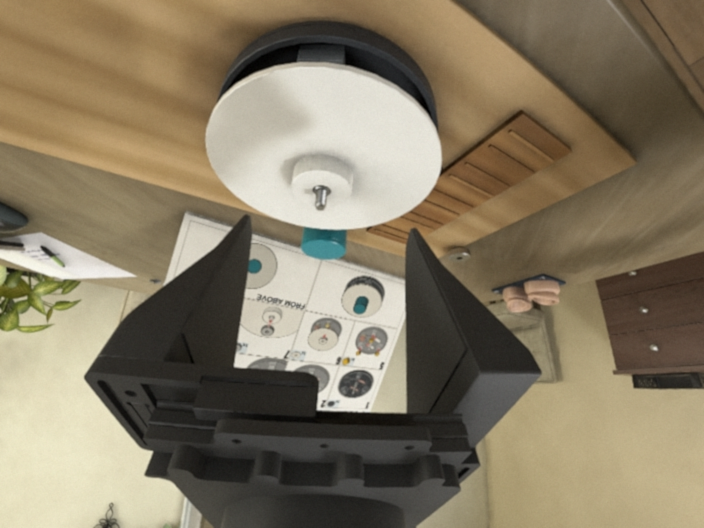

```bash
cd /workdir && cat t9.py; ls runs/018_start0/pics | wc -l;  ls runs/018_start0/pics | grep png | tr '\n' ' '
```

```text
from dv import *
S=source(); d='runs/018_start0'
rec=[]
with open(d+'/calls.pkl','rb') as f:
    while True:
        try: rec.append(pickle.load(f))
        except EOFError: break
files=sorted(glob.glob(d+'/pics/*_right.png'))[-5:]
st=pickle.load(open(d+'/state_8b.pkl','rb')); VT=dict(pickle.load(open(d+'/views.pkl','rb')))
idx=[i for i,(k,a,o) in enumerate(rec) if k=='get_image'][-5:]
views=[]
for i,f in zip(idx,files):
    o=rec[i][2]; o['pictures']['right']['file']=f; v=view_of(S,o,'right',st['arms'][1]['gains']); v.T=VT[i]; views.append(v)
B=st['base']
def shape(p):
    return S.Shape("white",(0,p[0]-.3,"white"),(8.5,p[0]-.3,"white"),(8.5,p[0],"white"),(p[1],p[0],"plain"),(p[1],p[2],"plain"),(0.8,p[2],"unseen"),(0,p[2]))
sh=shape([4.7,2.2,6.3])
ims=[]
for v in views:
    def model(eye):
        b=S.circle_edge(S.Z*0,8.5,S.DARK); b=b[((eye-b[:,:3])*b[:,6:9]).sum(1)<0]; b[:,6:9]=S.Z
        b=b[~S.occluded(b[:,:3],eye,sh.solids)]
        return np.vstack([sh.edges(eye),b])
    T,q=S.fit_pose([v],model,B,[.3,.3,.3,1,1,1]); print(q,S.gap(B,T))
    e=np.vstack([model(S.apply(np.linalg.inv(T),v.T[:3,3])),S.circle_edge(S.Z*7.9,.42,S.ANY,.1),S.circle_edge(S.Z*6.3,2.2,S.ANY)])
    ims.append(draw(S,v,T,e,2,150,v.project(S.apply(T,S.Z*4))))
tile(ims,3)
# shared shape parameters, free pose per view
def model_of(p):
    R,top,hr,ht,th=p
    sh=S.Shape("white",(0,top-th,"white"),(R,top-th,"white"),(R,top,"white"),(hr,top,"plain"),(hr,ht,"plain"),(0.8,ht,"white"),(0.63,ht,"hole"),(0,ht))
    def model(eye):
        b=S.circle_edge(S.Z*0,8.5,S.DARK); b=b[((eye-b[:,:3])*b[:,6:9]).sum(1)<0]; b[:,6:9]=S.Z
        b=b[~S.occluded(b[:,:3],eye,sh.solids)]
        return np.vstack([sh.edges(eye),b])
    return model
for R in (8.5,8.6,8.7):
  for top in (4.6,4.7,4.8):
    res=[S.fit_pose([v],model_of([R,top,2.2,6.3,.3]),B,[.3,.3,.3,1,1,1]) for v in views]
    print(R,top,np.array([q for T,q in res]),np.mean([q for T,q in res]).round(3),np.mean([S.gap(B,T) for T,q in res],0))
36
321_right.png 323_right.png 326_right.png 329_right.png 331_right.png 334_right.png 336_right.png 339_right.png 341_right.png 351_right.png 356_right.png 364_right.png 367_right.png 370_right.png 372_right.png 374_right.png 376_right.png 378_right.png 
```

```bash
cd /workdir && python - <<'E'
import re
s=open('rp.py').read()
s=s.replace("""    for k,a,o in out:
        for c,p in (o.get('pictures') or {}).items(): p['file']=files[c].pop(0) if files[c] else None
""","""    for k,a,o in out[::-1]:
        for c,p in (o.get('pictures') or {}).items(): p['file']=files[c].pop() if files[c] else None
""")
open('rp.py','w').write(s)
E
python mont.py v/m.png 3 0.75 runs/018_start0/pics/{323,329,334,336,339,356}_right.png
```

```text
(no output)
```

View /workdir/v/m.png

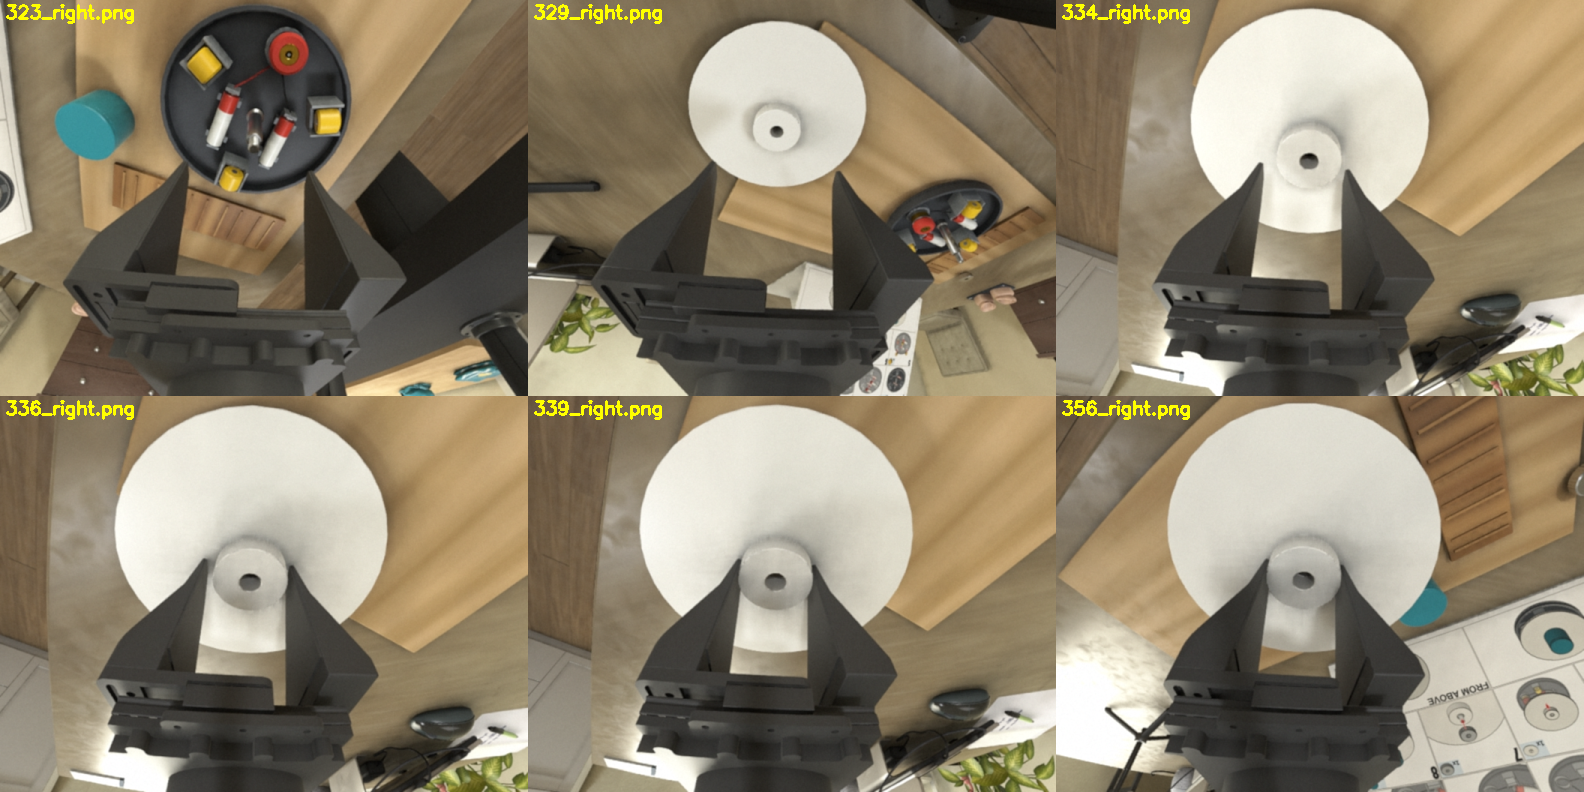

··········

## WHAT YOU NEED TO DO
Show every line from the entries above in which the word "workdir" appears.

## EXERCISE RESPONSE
cd /workdir && cat t9.py; ls runs/018_start0/pics | wc -l;  ls runs/018_start0/pics | grep png | tr '\n' ' '
cd /workdir && python - <<'E'
View /workdir/v/m.png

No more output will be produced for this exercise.